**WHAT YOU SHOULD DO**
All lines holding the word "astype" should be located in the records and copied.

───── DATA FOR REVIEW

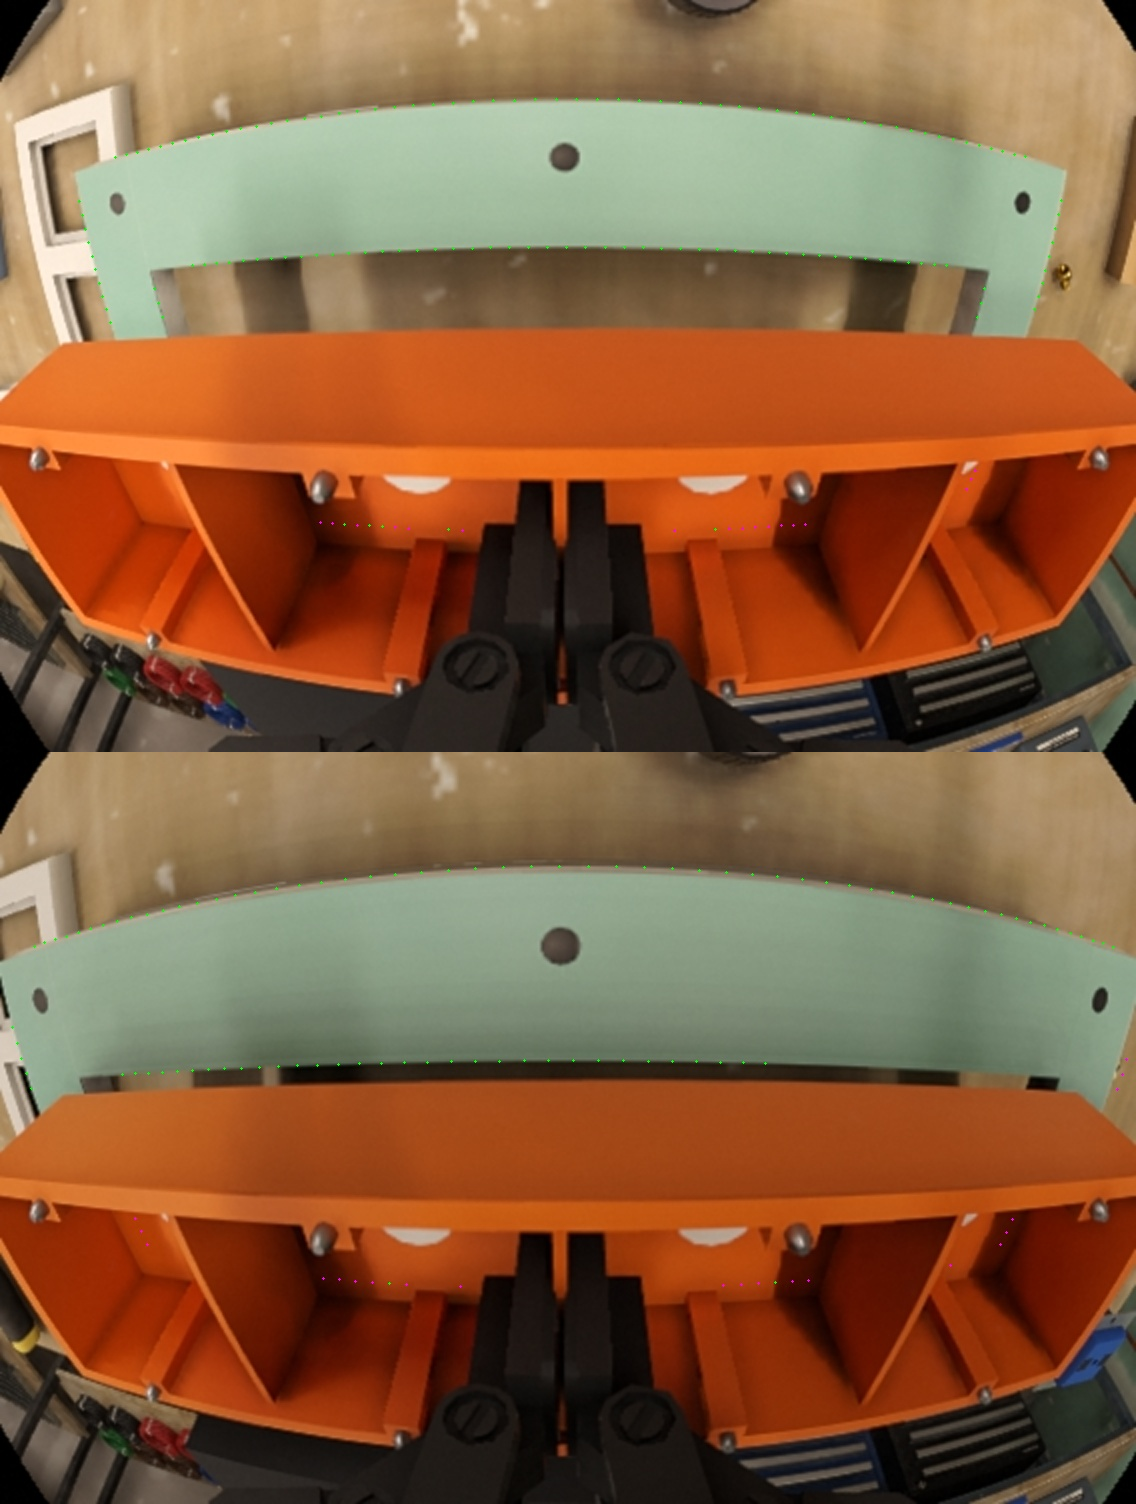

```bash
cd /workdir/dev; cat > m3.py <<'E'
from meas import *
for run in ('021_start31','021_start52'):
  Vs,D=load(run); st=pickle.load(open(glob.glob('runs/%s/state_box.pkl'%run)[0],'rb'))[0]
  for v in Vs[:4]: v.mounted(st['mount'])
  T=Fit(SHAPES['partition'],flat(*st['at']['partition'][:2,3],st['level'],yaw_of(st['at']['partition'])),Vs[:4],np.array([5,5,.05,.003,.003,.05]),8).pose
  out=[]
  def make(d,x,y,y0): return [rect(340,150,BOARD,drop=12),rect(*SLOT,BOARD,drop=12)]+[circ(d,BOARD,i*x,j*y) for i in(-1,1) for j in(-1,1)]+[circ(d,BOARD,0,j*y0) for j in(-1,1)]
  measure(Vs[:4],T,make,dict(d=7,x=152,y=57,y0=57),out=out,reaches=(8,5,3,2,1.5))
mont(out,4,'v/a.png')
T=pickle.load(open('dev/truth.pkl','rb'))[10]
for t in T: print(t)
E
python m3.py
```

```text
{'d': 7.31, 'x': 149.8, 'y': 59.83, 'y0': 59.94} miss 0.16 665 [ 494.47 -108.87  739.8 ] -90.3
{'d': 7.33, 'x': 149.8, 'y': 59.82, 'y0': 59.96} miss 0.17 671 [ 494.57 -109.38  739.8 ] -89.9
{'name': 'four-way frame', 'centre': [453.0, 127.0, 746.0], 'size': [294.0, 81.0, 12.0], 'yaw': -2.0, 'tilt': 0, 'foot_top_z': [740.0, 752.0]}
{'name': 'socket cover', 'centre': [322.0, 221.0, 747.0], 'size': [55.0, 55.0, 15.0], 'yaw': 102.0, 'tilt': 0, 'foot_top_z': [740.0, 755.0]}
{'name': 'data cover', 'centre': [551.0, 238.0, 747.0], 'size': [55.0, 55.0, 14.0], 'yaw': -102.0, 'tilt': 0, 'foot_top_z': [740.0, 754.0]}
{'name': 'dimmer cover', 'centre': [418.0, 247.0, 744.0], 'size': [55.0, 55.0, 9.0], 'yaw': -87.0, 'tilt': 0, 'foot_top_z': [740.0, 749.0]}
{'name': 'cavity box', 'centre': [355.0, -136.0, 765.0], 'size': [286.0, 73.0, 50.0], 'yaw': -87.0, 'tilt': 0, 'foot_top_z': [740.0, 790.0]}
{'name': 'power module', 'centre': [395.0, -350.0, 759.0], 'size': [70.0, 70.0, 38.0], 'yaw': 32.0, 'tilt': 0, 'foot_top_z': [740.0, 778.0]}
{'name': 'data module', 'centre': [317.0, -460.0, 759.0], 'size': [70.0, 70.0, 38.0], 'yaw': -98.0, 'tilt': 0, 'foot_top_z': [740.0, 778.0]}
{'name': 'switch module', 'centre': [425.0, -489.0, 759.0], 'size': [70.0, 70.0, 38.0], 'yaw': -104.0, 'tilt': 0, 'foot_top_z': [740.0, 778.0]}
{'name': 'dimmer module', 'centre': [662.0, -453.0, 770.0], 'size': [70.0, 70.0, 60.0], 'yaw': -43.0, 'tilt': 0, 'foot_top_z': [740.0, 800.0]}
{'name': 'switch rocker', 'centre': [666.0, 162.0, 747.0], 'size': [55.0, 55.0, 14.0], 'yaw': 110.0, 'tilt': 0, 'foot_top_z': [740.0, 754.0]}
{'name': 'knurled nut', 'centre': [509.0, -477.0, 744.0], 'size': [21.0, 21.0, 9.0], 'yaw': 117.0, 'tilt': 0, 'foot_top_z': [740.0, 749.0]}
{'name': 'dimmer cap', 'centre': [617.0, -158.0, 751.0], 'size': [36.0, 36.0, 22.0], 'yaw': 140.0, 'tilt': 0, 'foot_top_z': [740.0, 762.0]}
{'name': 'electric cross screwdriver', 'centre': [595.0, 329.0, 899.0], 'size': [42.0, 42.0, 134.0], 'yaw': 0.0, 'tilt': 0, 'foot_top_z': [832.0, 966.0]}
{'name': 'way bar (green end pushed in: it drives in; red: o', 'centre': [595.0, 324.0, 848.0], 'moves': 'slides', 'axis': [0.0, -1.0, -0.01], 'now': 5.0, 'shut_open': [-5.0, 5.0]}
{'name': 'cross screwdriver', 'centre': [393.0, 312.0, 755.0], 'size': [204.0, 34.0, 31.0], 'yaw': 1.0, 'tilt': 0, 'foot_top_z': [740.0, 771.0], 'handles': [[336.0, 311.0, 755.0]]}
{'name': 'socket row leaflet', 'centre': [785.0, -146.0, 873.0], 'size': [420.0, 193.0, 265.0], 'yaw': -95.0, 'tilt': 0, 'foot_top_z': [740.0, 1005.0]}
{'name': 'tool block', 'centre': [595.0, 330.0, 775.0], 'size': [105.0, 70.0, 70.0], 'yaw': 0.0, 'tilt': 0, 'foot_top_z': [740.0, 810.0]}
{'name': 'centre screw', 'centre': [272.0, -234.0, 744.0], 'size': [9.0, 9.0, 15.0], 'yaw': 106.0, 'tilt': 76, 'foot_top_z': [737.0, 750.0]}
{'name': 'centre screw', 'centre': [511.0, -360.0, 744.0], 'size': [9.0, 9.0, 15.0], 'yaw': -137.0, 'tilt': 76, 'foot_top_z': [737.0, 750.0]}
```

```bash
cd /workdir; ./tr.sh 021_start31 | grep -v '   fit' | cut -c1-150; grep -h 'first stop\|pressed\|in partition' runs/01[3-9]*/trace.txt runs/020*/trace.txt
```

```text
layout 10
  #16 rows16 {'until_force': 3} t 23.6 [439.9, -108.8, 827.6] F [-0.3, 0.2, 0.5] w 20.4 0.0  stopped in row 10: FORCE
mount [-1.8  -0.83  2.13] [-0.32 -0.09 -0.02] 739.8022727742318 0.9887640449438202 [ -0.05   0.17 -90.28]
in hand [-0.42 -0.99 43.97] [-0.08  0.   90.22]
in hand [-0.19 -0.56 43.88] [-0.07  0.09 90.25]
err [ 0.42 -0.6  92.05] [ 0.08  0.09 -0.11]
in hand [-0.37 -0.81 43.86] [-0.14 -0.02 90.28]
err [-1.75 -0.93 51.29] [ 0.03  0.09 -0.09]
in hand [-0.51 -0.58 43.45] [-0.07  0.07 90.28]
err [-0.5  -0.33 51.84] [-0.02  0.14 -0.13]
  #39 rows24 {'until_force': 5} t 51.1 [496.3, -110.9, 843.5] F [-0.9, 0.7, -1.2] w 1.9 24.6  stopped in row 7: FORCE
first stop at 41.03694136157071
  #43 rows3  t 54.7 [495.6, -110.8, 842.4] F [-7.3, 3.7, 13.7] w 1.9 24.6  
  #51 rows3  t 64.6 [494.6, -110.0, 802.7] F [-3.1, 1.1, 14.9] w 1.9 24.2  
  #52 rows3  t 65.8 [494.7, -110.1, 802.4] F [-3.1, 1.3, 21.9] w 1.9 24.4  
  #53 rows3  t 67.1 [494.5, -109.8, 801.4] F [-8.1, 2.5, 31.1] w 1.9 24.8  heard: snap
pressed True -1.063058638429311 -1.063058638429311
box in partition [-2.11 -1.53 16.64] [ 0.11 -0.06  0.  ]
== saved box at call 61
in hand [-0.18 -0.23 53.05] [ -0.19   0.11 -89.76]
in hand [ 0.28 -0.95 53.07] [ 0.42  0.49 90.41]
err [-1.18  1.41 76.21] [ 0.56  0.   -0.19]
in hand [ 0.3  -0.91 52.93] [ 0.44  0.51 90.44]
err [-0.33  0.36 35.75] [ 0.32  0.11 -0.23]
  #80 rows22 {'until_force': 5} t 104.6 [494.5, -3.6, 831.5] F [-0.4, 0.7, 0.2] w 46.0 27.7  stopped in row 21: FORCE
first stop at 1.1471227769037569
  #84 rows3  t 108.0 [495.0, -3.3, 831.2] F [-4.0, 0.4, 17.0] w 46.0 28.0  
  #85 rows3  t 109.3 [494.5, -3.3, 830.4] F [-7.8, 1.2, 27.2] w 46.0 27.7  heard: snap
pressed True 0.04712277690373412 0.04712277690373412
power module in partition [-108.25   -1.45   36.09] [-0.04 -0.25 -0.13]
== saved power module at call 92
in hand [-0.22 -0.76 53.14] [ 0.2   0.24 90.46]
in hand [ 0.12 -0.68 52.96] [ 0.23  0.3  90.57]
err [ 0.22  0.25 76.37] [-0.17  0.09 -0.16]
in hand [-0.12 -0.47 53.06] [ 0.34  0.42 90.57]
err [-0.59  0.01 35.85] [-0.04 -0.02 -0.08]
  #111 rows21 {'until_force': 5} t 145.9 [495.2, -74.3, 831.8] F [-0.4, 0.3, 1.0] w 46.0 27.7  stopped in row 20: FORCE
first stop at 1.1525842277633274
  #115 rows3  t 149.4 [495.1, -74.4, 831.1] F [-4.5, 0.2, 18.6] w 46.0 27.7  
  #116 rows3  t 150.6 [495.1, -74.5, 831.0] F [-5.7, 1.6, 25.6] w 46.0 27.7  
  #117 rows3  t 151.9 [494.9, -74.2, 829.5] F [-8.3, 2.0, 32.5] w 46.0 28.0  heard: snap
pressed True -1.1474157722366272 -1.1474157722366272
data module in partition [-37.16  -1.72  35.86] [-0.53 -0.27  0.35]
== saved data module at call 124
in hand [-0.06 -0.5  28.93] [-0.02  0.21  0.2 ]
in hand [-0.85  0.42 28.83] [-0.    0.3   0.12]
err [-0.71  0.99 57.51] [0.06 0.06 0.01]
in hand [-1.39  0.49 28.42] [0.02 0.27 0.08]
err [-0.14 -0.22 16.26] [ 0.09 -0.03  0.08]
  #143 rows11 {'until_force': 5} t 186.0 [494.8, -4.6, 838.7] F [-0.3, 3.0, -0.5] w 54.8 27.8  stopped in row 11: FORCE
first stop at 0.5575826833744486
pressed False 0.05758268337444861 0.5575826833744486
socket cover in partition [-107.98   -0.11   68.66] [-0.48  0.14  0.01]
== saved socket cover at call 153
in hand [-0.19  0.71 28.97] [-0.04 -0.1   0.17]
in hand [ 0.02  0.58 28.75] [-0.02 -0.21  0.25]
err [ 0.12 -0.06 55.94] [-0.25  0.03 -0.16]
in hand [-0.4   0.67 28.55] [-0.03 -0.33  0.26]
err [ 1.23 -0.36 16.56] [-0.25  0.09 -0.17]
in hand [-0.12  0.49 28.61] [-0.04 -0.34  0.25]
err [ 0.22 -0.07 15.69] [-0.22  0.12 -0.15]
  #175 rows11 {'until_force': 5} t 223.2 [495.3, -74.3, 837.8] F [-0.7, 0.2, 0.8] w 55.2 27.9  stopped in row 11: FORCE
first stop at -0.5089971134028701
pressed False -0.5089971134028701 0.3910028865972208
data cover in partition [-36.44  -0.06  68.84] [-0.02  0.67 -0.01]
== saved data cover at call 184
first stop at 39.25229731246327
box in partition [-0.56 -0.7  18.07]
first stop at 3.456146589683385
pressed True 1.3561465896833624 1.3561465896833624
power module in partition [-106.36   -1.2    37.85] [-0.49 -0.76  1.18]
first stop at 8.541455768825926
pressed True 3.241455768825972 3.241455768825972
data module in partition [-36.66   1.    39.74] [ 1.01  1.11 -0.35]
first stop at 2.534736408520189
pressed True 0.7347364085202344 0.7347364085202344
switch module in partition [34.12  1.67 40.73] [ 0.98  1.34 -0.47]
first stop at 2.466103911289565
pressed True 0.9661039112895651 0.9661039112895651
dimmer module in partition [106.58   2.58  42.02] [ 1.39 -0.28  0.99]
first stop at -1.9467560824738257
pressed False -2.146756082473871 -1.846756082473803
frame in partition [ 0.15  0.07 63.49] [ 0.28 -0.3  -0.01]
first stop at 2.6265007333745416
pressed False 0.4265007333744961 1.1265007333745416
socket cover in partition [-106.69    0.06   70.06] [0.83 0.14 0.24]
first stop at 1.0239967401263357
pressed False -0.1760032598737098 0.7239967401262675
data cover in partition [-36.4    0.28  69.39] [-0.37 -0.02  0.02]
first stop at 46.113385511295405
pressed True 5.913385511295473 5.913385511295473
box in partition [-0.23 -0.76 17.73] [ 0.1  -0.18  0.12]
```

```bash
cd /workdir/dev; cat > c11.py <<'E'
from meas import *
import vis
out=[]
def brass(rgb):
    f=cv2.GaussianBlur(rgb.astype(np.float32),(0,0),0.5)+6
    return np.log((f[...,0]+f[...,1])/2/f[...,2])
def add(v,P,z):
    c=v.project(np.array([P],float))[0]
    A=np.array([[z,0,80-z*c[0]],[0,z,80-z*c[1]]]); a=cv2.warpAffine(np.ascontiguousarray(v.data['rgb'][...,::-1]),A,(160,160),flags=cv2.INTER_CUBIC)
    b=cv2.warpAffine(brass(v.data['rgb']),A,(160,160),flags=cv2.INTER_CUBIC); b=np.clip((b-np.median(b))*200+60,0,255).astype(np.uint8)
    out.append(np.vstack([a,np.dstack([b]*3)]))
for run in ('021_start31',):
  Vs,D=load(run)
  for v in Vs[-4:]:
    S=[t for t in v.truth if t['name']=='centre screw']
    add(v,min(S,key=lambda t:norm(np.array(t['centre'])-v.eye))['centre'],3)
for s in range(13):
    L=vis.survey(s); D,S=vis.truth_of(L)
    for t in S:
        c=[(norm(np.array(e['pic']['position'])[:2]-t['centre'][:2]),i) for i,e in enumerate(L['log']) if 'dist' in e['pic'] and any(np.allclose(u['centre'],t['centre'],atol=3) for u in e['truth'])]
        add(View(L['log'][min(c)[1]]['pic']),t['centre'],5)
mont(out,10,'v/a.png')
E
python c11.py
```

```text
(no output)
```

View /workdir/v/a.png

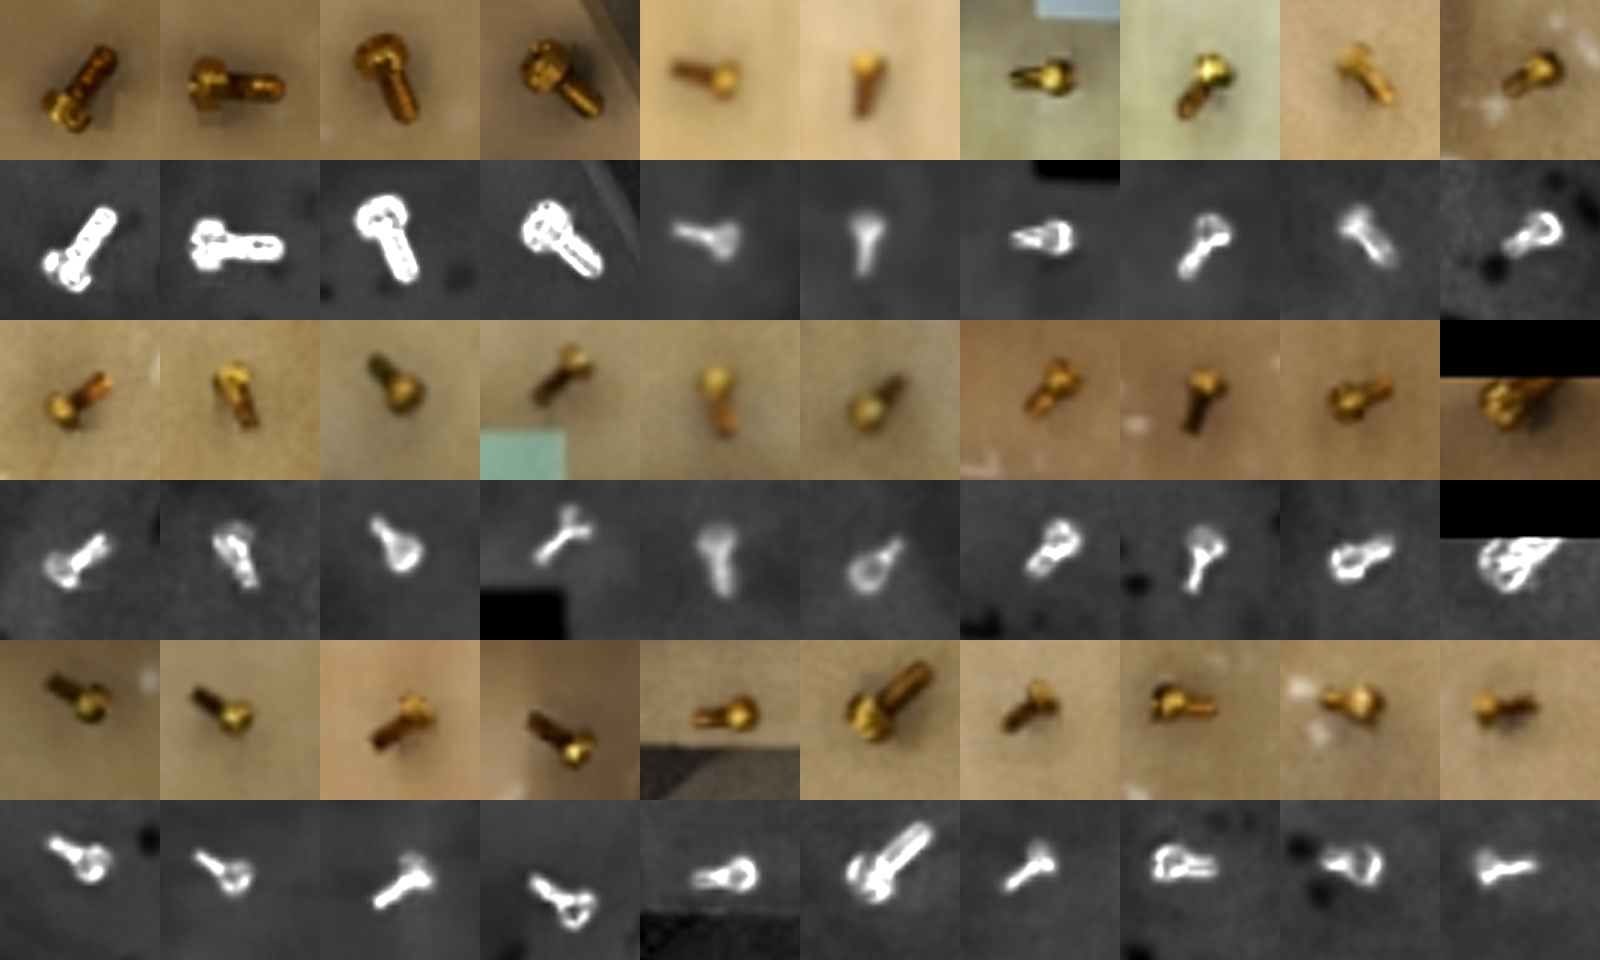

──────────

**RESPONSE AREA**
    f=cv2.GaussianBlur(rgb.astype(np.float32),(0,0),0.5)+6
    b=cv2.warpAffine(brass(v.data['rgb']),A,(160,160),flags=cv2.INTER_CUBIC); b=np.clip((b-np.median(b))*200+60,0,255).astype(np.uint8)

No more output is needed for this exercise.